CHAPTER SEVEN

Mr. Berger returned to Caxton Library shortly after 10:00 a.m. the next morning on the basis that this was a reasonably civilized hour at which to appear, and if the Caxton was still in business, then it was likely that someone might be about at this time. The Caxton, though, remained as silent and forbidding as it had the previous evening.

With nothing better to do, Mr. Berger began making enquiries, but to no avail. General expressions of ignorance about the nature of Caxton Private Lending Library & Book Depository were his sole reward at the newsagent, the local grocery, and even among the early arrivals at the Spotted Frog. Oh, people seemed to be aware that the Caxton existed, but nobody was able to recall a time when it was actually in business as a lending library, nor could anyone say who owned the building, or if any books still remained inside. It was suggested that he might try the town hall in Moreham, where the records for the smaller hamlets in the vicinity were kept.

So Mr. Berger got in his car and drove to Moreham. As he drove, he considered that there seemed to be a remarkable lack of interest in Caxton Library among the townsfolk of Glossom. It was not merely that those to whom he spoke had forgotten about its existence until Mr. Berger brought it up, at which point some faint atavistic memory of the building was uncovered before promptly being buried again; that, at least, might be understandable if the library had not been in business for many years. What was more curious was that most people seemed to be entirely unaware of its existence and didn’t care very much to investigate further once it was brought to their attention. Glossom was a close-knit community, as Mr. Berger was only too well aware, for comments about hallucinations and train delays still followed him as he asked about the library. There appeared to be only two types of business in the town: everybody’s business, and business that was not yet everybody’s but soon would be once the local gossips had got to work on it. The older residents of the town could provide chapter and verse on its history back to the sixteenth century, and every building, old or recent, had its history.

All, that is, except Caxton Private Lending Library.

* * *

The town hall in Moreham proved to be a source of little illumination on the matter. The library building was owned by the Caxton Trust, with an address at a PO box in London. The Trust paid all bills relating to the property, including rates and electricity, and that was as much as Mr. Berger could find out about it. An enquiry at the library in Moreham was met with blank looks, and although he spent hours searching back issues of the local weekly paper, the Moreham & Glossom Advertiser, from the turn of the century onward, he could find no reference to Caxton Library anywhere.

It was already dark when he returned to his cottage. He cooked himself an omelet and tried to read, but he was distracted by the fact of the library’s apparent simultaneous existence and nonexistence.
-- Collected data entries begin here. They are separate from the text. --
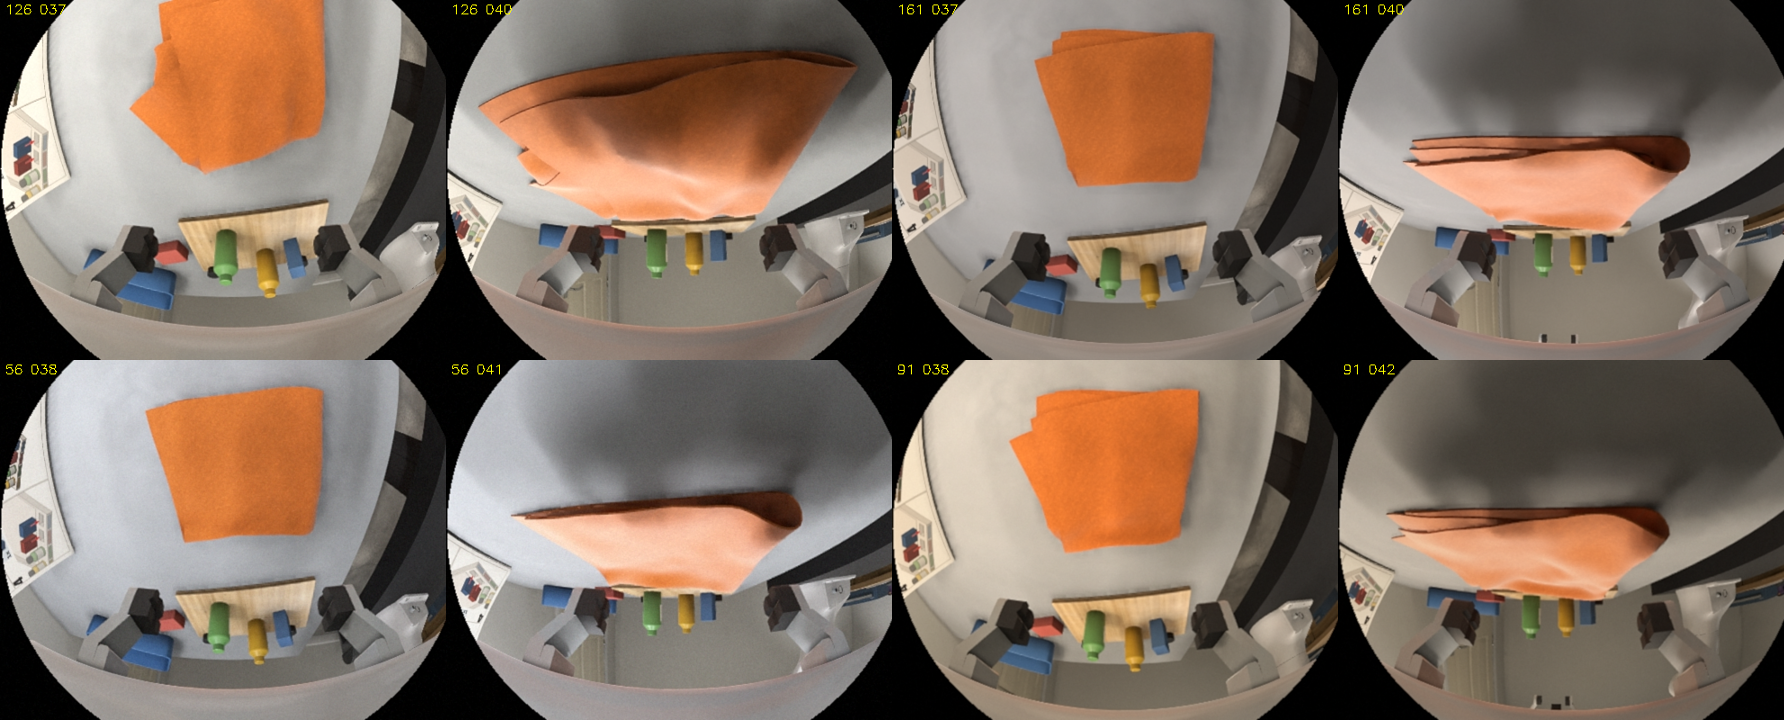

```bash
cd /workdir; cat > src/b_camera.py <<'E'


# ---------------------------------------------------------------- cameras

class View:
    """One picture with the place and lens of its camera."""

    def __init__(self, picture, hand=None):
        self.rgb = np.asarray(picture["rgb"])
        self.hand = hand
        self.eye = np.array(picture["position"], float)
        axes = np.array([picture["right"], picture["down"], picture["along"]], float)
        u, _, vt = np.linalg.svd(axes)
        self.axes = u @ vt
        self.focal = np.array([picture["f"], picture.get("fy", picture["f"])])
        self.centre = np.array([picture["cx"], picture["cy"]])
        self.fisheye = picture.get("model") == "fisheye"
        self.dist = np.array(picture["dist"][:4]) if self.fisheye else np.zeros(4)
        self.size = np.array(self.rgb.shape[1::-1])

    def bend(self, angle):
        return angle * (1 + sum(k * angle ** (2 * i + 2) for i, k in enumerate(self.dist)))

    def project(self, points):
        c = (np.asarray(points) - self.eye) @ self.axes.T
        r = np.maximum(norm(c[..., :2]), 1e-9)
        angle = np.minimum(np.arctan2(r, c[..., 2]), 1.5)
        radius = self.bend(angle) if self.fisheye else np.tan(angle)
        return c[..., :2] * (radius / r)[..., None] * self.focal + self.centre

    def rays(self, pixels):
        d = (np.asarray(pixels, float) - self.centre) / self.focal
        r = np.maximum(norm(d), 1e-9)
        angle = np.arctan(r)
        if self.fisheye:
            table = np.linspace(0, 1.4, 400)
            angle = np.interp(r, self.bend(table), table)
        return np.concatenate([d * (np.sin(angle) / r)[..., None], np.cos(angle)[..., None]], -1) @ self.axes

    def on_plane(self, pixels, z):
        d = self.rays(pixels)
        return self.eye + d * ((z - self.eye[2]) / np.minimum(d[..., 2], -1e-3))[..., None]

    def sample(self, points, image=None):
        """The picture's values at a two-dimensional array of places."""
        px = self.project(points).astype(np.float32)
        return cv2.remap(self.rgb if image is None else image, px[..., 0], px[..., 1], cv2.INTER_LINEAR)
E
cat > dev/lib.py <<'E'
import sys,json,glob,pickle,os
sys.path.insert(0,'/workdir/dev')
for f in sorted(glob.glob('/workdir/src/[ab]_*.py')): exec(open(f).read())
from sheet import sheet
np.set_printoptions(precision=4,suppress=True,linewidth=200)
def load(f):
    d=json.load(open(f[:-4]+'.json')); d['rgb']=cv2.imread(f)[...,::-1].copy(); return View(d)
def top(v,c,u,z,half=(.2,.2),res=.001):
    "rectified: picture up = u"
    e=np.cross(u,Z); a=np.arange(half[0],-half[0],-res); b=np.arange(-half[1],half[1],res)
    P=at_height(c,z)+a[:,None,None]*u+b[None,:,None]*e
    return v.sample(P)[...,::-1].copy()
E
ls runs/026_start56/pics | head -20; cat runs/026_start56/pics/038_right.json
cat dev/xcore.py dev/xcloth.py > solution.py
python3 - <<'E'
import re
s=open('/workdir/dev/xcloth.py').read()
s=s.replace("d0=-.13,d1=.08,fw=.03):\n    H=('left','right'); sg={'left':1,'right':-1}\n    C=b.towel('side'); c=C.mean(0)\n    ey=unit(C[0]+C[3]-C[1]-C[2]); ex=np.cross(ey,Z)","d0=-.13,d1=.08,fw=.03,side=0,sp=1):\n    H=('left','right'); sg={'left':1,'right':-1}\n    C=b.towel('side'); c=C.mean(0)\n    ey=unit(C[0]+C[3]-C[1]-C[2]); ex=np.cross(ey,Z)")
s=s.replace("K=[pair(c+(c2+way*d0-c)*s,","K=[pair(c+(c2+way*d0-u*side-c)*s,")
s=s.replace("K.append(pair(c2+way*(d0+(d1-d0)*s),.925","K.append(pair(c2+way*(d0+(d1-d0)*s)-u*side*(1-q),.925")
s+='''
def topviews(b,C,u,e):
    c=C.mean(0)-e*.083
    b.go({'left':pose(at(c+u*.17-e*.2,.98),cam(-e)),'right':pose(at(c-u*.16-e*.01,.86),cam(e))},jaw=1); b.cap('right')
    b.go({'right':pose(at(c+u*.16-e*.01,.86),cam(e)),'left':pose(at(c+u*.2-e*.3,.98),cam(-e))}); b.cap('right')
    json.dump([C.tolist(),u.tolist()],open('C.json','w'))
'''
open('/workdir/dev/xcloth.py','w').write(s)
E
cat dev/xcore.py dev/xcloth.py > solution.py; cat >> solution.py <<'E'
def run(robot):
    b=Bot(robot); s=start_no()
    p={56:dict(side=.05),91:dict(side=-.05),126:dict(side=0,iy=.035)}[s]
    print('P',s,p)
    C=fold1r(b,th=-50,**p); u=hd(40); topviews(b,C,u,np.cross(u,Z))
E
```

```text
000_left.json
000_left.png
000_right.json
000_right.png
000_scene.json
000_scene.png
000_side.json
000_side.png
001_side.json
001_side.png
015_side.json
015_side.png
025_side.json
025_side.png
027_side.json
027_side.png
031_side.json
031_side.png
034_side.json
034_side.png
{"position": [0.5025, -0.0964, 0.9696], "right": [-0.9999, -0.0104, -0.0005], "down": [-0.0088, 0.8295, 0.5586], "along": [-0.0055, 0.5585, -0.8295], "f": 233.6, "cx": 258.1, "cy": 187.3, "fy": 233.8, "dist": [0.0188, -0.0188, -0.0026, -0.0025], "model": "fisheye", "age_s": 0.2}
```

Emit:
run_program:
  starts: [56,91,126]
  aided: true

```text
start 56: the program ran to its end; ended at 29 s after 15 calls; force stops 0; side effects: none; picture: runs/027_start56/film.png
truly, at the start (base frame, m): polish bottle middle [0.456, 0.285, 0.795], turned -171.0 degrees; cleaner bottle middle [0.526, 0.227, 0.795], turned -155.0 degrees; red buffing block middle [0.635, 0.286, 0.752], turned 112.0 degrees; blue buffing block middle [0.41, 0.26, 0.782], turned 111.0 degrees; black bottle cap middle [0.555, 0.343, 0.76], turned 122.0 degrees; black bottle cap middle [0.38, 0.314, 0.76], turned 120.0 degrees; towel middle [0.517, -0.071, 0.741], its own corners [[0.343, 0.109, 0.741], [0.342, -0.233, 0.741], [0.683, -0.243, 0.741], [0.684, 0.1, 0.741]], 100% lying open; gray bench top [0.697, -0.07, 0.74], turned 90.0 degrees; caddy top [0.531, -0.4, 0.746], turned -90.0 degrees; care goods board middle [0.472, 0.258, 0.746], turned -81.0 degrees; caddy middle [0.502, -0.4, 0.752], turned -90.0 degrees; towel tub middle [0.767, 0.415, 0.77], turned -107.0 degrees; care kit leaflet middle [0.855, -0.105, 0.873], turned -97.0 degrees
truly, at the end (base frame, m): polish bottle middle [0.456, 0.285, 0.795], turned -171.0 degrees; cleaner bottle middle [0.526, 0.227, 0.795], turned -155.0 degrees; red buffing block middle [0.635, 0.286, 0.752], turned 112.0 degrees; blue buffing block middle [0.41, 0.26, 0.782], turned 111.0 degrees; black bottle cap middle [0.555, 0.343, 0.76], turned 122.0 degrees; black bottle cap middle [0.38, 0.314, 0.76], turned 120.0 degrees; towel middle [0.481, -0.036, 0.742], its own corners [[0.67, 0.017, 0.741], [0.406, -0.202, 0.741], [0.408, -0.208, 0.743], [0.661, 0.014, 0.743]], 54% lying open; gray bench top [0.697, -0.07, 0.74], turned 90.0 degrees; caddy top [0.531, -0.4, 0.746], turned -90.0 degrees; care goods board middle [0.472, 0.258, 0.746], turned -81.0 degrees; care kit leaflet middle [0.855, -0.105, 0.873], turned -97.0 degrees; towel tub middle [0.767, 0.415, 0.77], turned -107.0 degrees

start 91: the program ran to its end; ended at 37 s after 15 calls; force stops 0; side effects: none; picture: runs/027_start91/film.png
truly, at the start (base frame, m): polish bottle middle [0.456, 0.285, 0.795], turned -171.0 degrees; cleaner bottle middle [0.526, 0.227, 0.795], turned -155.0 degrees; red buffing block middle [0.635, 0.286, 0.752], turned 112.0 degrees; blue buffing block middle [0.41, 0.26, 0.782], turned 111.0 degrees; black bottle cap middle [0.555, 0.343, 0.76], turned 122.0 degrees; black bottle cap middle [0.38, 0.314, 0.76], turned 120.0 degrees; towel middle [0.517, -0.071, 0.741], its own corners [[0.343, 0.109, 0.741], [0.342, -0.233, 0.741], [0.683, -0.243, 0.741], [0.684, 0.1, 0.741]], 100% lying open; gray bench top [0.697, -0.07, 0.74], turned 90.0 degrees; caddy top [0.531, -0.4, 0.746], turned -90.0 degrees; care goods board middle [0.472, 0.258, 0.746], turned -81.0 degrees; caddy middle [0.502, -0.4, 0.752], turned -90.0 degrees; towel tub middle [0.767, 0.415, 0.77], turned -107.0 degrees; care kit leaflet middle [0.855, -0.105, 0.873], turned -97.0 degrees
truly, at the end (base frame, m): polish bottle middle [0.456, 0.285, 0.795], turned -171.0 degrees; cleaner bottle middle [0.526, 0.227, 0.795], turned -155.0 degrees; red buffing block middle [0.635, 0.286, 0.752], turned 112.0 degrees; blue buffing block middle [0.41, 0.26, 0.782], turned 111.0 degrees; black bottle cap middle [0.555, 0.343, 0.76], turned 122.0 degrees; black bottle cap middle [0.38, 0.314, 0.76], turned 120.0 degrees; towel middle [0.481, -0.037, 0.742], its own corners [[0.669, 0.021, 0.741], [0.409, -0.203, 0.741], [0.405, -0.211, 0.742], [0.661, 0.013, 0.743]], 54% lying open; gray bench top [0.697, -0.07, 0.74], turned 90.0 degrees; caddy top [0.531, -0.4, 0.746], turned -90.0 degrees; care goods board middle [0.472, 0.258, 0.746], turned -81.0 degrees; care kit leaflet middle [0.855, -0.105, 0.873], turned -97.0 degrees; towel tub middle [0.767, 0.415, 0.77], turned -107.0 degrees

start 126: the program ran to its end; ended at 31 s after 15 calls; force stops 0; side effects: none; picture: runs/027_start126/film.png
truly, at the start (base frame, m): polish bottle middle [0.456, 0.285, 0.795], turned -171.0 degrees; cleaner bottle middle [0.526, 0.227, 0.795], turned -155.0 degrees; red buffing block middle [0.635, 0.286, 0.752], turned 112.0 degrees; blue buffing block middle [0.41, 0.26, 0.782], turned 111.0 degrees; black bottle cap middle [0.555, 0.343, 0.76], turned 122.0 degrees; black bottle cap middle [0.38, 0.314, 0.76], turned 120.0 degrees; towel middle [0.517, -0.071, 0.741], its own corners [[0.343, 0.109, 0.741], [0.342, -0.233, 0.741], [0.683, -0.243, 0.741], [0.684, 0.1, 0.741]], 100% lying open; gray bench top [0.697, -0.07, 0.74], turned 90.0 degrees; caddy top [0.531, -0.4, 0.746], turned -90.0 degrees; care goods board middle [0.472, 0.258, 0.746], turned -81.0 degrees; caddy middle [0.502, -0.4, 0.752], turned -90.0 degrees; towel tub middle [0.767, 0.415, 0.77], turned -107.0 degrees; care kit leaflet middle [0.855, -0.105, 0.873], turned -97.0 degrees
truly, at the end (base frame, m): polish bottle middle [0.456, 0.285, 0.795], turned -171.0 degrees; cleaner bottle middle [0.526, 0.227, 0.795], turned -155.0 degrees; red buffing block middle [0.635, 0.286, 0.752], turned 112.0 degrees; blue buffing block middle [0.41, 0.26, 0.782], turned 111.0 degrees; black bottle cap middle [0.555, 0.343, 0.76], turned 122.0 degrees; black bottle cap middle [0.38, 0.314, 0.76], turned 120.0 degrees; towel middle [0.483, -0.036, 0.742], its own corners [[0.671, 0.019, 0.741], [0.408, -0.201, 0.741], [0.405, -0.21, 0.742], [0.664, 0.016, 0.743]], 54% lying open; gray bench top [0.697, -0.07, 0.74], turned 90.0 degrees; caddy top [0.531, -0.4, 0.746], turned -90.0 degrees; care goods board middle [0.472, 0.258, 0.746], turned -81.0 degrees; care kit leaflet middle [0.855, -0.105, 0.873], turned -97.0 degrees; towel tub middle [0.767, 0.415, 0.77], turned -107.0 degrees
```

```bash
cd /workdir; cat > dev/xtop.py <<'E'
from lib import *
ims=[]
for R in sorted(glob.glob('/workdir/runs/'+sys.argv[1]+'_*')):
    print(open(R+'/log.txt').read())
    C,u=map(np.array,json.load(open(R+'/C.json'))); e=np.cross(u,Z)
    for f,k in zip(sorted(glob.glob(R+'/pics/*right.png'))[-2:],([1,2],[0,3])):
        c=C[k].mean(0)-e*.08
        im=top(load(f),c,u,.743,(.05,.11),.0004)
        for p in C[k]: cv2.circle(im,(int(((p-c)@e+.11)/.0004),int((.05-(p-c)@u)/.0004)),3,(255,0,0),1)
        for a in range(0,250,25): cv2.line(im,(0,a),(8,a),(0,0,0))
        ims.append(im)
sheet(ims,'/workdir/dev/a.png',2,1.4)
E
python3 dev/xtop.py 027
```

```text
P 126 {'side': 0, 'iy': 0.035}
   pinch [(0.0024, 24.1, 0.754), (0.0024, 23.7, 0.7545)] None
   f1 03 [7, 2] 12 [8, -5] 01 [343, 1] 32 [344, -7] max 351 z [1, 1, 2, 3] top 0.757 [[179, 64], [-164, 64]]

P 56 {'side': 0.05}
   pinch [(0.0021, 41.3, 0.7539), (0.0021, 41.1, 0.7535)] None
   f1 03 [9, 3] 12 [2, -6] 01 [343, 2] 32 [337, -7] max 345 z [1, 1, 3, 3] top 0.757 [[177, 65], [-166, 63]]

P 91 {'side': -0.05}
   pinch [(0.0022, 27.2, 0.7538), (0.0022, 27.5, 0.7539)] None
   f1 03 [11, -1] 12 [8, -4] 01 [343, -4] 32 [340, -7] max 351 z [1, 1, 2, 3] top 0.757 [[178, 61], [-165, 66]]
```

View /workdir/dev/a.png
It was there. It occupied a space in Glossom. It was a considerable building. Why, then, had its presence in a small community passed relatively unnoticed and unremarked for so long?

The next day brought no more satisfaction. Calls to booksellers and libraries, including to the grand old London Library and the Cranston Library in Reigate, the oldest lending library in the country, confirmed only a general ignorance of the Caxton. Finally, Mr. Berger found himself talking to the British representative of the Special Libraries Association, an organization of whose existence he had previously been unaware. She promised to search their records but admitted that she had never heard of the Caxton and would be surprised if anyone else had either, given that her own knowledge of such matters was encyclopedic, a judgment that, after an hour-long history of libraries in England, Mr. Berger was unwilling to doubt.

Mr. Berger did consider that he might be mistaken about the woman’s ultimate destination. There were other buildings in that part of town in which she could have hidden herself to escape his notice, but the Caxton was still the most likely place in which she might have sought refuge. Where else, he thought, would a woman intent upon repeatedly reenacting the final moments of Anna Karenina choose to hide but an old library?

He made his decision before he went to bed that night. He would become a detective of sorts and stake out Caxton Private Lending Library & Book Depository for as long as it took for it to reveal its secrets to him.